Chapter 3: Streaming Chatbot Applications

A lot of beginners assume the model somehow “remembers” the conversation on its own. In the message-array pattern used in this chapter, that is not how it works. Every request is effectively stateless. If your app does not resend the earlier conversation, the model has no idea what was said a few seconds ago. On top of that, if you wait for a long answer to finish before showing anything, the app feels frozen.

A chatbot is not a magical conversational brain. It is an application loop that keeps packaging conversation history and sending it to a model provider.
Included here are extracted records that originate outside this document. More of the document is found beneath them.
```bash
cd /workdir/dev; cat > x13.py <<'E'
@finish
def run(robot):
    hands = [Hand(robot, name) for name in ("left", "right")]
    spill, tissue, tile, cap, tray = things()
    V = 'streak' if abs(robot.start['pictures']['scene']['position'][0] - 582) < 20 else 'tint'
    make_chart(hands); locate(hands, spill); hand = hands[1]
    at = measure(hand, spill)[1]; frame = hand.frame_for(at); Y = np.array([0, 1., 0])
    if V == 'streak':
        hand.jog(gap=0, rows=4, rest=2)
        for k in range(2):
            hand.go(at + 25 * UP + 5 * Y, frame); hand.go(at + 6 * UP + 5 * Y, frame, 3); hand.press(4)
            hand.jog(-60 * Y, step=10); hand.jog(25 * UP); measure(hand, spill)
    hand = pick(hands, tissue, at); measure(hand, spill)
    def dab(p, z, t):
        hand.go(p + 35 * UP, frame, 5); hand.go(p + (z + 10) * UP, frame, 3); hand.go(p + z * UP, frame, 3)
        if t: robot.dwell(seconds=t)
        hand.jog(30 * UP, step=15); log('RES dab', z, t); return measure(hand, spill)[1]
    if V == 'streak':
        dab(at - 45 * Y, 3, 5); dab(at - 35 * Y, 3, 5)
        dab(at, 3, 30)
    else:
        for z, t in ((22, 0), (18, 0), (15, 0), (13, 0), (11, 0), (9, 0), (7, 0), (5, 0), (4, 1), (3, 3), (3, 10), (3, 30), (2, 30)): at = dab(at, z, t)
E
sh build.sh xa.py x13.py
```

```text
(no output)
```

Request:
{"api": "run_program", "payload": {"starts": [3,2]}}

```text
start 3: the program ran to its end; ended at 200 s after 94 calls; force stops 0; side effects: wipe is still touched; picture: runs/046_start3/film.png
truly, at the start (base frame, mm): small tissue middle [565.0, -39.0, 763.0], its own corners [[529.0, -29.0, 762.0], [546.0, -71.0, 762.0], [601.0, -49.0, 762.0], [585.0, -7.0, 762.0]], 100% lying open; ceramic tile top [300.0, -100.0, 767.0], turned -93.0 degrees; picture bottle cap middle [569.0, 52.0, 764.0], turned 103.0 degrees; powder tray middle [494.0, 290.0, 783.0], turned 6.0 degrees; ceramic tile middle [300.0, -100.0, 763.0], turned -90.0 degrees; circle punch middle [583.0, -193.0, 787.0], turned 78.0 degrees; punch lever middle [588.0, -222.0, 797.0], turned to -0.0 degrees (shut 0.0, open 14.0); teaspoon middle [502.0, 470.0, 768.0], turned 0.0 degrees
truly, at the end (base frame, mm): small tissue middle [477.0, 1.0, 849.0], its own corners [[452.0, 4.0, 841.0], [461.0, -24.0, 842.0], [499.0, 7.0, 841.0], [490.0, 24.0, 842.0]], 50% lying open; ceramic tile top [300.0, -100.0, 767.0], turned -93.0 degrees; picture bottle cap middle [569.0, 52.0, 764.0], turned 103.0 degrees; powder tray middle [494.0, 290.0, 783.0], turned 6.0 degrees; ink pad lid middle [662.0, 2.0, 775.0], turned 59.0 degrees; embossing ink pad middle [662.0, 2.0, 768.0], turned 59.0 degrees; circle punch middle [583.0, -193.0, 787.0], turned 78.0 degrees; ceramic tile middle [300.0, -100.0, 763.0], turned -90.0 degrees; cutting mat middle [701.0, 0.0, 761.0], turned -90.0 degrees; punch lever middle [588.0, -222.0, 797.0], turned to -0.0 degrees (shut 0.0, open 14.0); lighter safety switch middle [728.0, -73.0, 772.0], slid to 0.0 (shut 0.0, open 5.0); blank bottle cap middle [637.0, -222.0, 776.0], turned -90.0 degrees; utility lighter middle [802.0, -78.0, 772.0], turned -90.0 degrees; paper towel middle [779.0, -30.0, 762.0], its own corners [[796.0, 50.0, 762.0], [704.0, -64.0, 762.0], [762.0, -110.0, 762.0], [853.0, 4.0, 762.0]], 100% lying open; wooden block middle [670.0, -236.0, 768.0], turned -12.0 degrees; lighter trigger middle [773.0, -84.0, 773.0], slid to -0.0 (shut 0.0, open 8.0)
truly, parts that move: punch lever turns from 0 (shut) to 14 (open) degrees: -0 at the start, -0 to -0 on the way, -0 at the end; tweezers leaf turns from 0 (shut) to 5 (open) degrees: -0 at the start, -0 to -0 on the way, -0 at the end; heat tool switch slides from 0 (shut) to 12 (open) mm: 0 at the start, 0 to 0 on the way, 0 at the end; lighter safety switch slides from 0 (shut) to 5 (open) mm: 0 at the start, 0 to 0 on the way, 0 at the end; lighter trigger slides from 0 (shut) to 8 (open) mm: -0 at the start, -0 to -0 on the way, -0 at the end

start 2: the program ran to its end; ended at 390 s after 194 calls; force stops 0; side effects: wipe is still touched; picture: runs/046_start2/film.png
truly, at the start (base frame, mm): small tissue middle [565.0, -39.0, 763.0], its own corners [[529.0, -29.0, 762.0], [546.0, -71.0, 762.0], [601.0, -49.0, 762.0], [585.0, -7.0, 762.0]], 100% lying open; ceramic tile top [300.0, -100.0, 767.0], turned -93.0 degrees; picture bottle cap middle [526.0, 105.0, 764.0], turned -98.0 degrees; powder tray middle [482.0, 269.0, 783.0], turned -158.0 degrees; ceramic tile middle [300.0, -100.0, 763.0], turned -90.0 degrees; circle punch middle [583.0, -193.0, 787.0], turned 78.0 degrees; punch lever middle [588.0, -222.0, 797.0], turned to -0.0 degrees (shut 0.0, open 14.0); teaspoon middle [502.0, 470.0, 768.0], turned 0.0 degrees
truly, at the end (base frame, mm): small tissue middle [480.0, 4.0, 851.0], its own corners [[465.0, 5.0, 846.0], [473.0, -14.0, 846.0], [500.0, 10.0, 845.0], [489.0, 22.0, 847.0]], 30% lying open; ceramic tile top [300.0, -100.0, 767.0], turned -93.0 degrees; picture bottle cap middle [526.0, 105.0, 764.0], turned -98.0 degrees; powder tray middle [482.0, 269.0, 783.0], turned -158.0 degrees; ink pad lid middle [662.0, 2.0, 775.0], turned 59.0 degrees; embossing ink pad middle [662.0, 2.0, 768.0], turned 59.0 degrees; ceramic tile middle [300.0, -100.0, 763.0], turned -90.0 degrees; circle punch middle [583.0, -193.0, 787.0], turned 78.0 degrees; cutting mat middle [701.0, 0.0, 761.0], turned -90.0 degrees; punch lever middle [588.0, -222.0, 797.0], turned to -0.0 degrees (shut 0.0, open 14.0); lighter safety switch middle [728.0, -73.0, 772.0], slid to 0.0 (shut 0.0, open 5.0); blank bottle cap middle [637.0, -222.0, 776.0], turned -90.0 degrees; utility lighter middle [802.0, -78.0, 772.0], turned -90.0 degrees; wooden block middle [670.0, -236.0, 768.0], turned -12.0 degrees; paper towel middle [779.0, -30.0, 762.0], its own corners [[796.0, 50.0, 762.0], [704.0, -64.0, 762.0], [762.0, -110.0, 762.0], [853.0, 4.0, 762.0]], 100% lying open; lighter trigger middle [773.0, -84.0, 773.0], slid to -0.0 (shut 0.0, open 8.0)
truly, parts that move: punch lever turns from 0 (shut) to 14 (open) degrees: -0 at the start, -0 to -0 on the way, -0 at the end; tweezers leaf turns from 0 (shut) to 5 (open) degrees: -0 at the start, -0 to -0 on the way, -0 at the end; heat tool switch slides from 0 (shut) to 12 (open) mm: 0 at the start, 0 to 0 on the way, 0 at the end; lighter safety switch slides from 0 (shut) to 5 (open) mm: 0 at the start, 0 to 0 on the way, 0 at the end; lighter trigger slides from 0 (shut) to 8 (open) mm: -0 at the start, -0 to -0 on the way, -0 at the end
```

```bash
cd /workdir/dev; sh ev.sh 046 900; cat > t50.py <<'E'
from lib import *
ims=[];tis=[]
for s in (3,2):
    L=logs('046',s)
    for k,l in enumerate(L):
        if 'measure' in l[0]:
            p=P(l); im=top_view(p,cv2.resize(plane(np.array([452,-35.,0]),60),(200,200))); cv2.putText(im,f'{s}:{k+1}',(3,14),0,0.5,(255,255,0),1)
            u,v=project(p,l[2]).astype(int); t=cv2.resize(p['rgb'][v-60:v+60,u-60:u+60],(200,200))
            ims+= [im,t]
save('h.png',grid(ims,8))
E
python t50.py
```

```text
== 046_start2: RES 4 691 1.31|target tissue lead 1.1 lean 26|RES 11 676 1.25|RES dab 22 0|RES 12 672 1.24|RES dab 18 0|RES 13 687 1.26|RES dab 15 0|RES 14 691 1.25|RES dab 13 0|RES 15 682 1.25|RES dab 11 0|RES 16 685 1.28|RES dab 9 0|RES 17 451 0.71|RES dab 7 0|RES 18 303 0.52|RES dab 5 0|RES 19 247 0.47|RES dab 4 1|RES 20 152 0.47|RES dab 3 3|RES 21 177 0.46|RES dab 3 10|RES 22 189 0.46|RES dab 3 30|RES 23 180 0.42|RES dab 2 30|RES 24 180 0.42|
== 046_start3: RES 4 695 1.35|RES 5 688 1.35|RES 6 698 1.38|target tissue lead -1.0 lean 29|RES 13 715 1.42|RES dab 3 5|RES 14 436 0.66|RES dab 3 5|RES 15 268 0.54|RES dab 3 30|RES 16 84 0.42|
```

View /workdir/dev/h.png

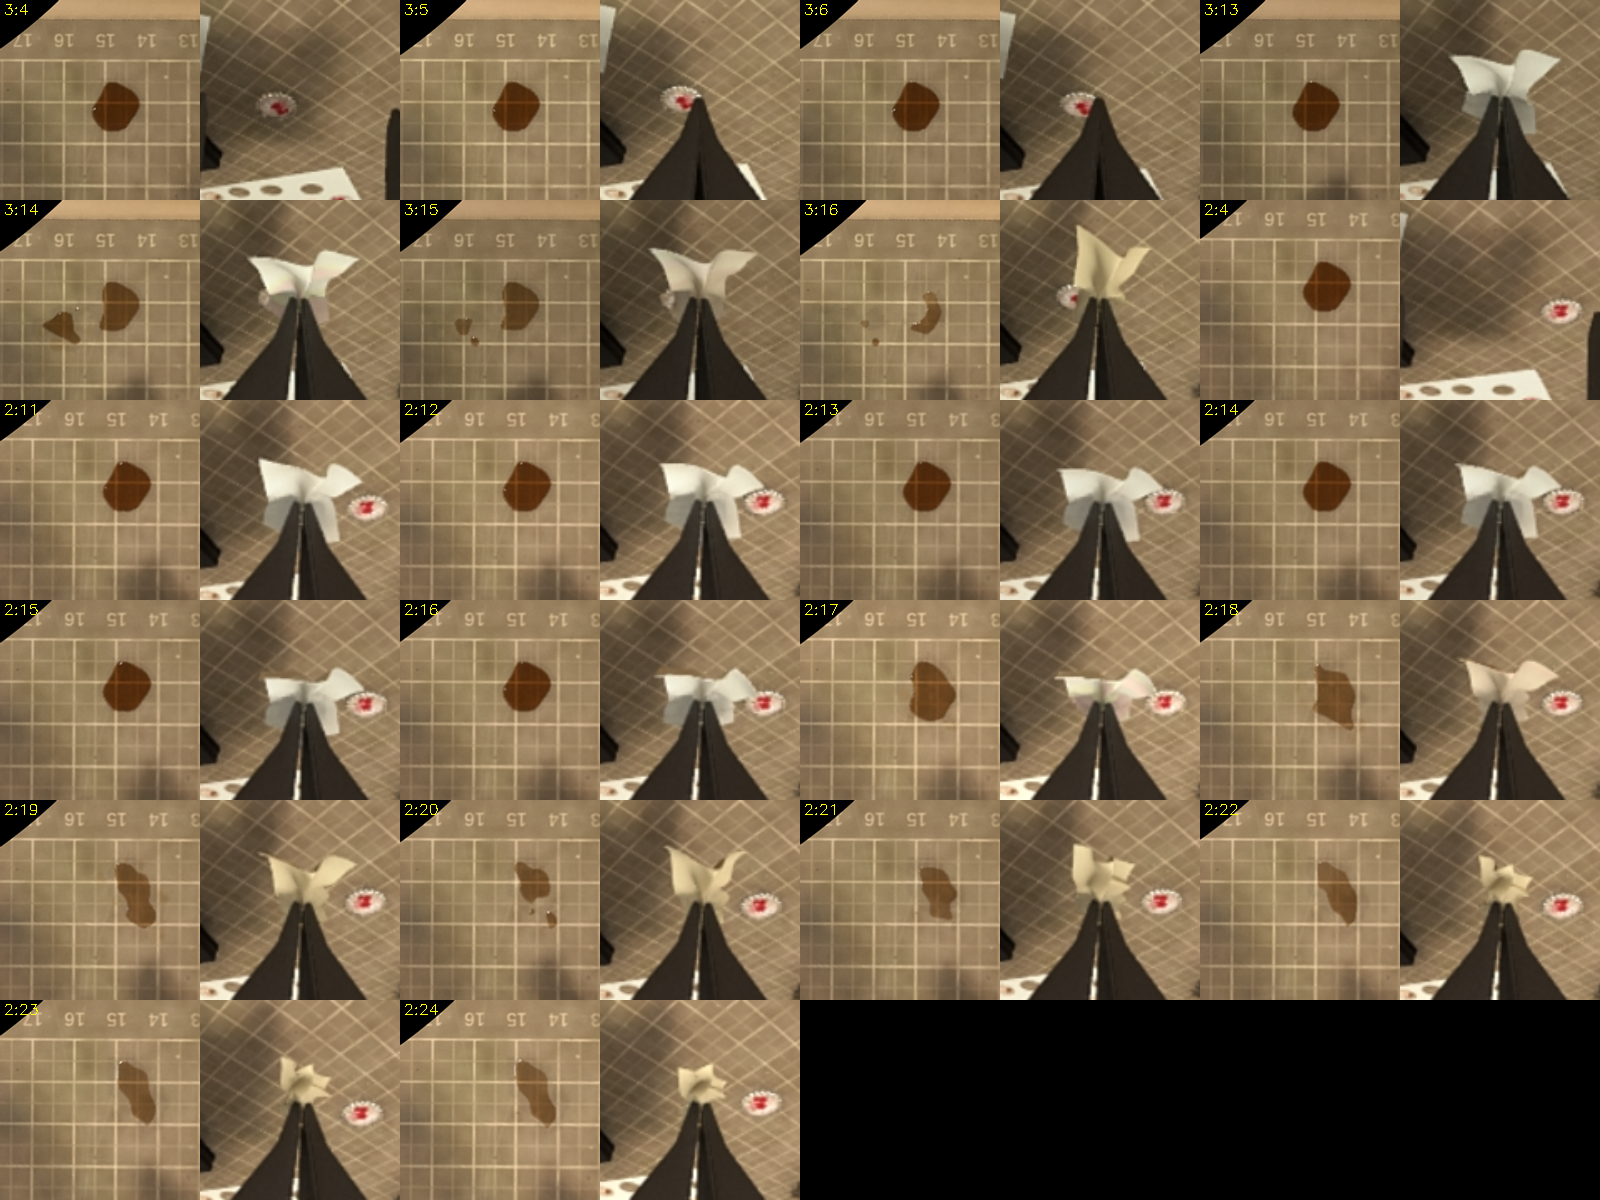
If you treat the model as a black box, costs climb fast, requests start failing, and small network problems turn into bad UX.

By the end of this chapter, you will have a clean, production-minded Python prototype of a ChatGPT-style CLI chatbot. You will add short-term conversation memory, keep API keys out of your source code, stream responses as they are generated, trim context growth, and track basic token usage with optional cost estimates.

Code Repository
The complete runnable project for this chapter, implemented as a single-file CLI chatbot (chatbot.py), is available in the book repository:
github.com/mshojaei77/llm-engineering-in-action/chapter-03-chatbot

Code evolves faster than prose. This chapter focuses on the underlying mechanics; the repository contains the runnable version. In the pages below, we keep only the snippets that matter so you can see how each part works.

Chat API Structure

Before writing any code, we need to clear up a common source of confusion: modern LLM platforms often offer more than one way to generate text. In OpenAI-style ecosystems, two important interfaces are the Chat Completions API and the newer Responses API.

The Responses API is the recommended OpenAI interface for new greenfield applications. It is designed for text generation, multimodal input, structured outputs, built-in tools, function calling, streaming, and more agent-like workflows through one API.

So why does this chapter still teach the message-array pattern from Chat Completions?

Because this chapter is not about agents, built-in tools, file search, or multimodal orchestration. It is about learning the core loop behind a basic chatbot:

messages -> model call -> streamed answer -> save assistant reply -> repeat

The Chat Completions style makes that loop easy to see. It uses a plain list of messages with roles like system, user, and assistant. Many providers and routing layers also expose OpenAI-compatible chat-completion-style APIs, so this pattern is still useful when you want portability across vendors.

An OpenAI-compatible provider is a service that accepts the same general request shape as the OpenAI SDK or REST API, even if another company is actually serving the model. In practice, that often means your code stays mostly the same and only your configuration changes:

OPENAI_BASE_URL=https://openrouter.ai/api/v1
OPENAI_MODEL=openai/gpt-5-nano

With a direct REST call, the request usually looks like this:

POST https://openrouter.ai/api/v1/chat/completions
Authorization: Bearer $OPENAI_API_KEY
Content-Type: application/json

{
  "model": "openai/gpt-5-nano",
  "messages": [
    {"role": "system", "content": "You are a concise assistant."},
    {"role": "user", "content": "Explain KV cache in one paragraph."}
  ],
  "temperature": 0.4,
  "max_tokens": 500,
  "stream": true
}

In Python, prefer using the official OpenAI SDK with a base_url override instead of hand-rolling HTTP requests. The SDK gives you typed objects, cleaner streaming iteration, built-in request handling, and fewer mistakes around request shape.

from openai import OpenAI

client = OpenAI(
    api_key=OPENAI_API_KEY,
    base_url=OPENAI_BASE_URL,
)

Some OpenAI-compatible providers support or request extra attribution headers. For example, OpenRouter commonly uses headers such as HTTP-Referer and X-Title to identify the app. Treat those as provider-specific configuration, not part of the universal chat-completions contract.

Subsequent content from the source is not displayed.